Home Politik Dua Dekade Otsus Papua, Kebijakan 'Setengah Hati'?

Dua Dekade Otsus Papua, Kebijakan 'Setengah Hati'?

Benahi dan Lanjutkan Otsus Papua Jilid 2

Oleh: Soleman B. Ponto*

 

Sejak masuknya Papua menjadi bagian dari Negara Kesatuan Republik Indonesia (NKRI), gerakan untuk membebaskan diri dari NKRI tidak pernah surut. Salah satu cara untuk meredam gerakan itu pemerintah RI memberikan Otonomi Khusus (Otsus) untuk Papua dan Papua Barat yang akan berakhir pada 2021 mendatang.

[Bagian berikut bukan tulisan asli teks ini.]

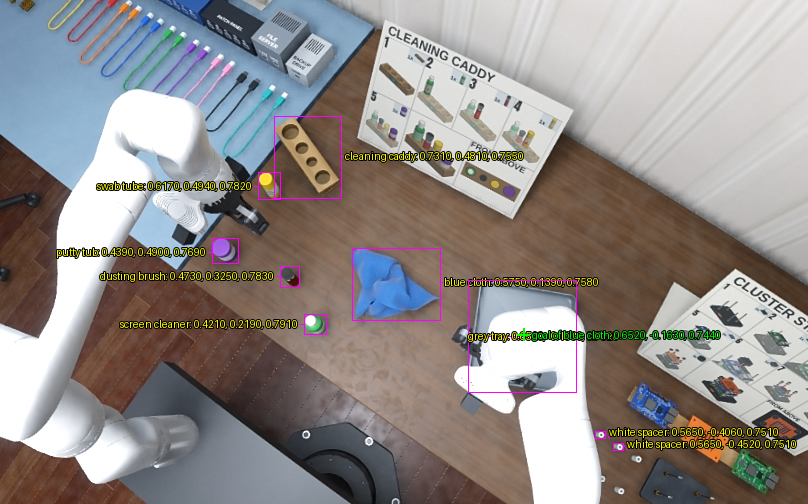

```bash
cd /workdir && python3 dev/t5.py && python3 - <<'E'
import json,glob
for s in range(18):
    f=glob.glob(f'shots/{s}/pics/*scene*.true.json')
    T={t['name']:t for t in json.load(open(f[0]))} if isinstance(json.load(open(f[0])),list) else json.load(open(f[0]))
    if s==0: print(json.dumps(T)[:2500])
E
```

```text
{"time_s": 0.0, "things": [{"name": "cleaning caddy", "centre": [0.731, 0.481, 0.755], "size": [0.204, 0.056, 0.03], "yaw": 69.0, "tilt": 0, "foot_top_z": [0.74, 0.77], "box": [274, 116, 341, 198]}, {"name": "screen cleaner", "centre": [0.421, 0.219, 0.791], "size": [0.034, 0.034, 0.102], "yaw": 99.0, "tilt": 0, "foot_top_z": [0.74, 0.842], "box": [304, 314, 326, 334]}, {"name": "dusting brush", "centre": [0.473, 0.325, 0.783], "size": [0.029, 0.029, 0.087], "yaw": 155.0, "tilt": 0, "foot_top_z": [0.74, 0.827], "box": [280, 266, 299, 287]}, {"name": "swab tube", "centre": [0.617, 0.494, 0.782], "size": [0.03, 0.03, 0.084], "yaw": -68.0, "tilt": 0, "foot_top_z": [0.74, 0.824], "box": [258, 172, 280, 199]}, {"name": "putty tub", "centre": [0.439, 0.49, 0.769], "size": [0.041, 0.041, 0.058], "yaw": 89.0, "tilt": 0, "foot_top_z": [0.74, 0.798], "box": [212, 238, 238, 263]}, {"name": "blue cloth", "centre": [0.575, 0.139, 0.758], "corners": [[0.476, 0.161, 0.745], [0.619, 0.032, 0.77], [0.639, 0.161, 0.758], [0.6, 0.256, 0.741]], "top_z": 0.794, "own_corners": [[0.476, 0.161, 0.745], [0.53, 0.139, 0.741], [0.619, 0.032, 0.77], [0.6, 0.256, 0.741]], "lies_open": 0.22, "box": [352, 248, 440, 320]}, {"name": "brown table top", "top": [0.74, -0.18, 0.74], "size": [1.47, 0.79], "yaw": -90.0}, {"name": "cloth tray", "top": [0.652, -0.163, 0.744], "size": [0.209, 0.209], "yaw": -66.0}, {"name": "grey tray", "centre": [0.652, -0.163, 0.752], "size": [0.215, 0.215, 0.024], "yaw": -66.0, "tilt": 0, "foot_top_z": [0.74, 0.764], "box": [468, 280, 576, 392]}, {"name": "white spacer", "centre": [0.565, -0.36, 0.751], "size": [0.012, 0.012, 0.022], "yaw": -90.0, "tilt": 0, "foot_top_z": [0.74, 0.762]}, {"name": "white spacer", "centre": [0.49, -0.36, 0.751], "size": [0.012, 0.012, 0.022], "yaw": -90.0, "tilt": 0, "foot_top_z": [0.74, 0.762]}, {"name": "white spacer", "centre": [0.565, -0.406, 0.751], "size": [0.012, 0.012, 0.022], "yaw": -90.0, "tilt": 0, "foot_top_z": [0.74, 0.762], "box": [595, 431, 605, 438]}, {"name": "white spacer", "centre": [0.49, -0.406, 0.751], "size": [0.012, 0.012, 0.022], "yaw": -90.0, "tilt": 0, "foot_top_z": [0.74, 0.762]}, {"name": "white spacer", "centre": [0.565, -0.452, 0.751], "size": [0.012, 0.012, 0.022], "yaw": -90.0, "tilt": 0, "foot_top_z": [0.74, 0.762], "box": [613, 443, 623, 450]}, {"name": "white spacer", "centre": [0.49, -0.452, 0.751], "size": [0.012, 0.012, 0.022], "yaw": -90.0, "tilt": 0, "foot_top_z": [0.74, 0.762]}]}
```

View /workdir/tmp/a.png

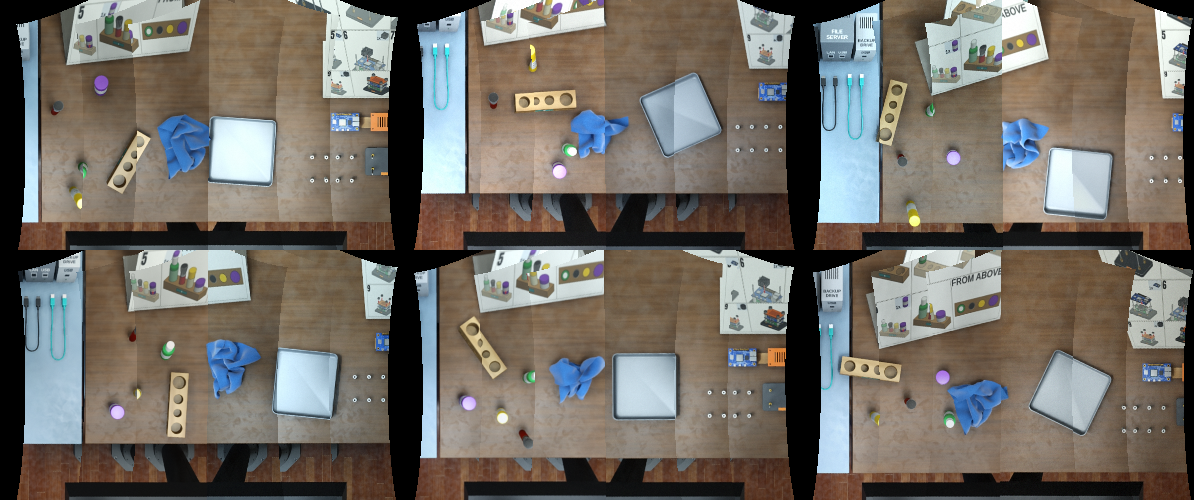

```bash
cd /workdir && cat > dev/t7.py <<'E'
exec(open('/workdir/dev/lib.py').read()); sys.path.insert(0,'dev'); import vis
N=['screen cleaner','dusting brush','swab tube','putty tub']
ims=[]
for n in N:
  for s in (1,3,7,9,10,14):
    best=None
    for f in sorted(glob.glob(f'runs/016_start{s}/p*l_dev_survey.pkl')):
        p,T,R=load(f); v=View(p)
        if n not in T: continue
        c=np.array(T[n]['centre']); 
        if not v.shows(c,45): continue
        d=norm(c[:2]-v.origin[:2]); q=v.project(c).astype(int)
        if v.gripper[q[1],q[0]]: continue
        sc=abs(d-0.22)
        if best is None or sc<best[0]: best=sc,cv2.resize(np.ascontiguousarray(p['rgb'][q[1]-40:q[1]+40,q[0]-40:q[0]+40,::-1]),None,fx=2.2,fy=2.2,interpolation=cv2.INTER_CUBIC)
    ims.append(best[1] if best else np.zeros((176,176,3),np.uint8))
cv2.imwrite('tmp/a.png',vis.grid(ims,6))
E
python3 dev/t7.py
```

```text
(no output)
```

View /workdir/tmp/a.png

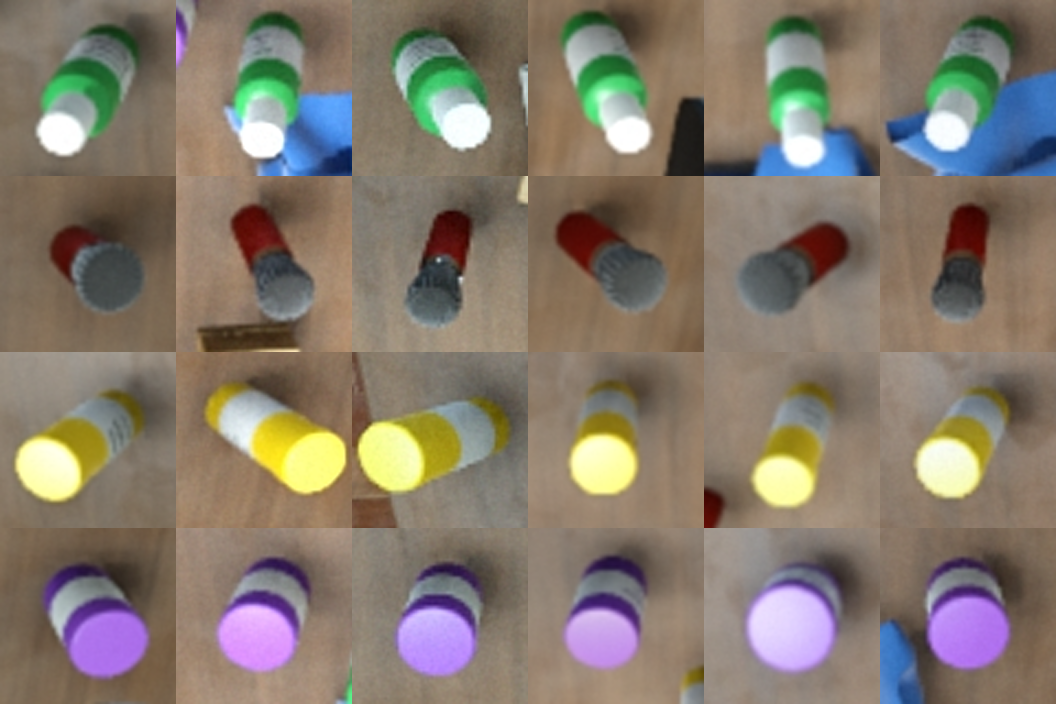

Menteri Dalam Negeri, Tito Karnavian berencana memperpanjangnya untuk 20 tahun ke depan. Ketika berkunjung ke Timika, Papua pada akhir Juli lalu, ia menyebut pentingnya percepatan pembangunan di Papua. Mendagri turut meminta Komisi II DPR RI mengutamakan pembahasan RUU Otsus. “Urgent, perlu diselesaikan tahun ini,” ujar Tito dalam pembahasan itu.

Otsus dan Urgensinya

Otonomi Khusus diatur dalam Undang-Undang Nomor 21 Tahun 2001. Peraturan itu disahkan di Jakarta pada 21 November 2001 oleh Presiden ke-4 RI, Megawati Soekarnoputri. Sependapat dengan Mendagri, bahwa Otsus untuk Papua dan Papua Barat perlu dilanjutkan. Hal itu disebabkan karena melalui Otsus orang Papua dapat membangun Papua menurut keinginan atau kebutuhannya sendiri. Dengan adanya Otsus, berhasil atau tidaknya pembangunan di Papua adalah hasil kerja dan sumbang saran dari warga Papua sendiri tanpa sepenuhnya menyalahkan pemerintah Jakarta.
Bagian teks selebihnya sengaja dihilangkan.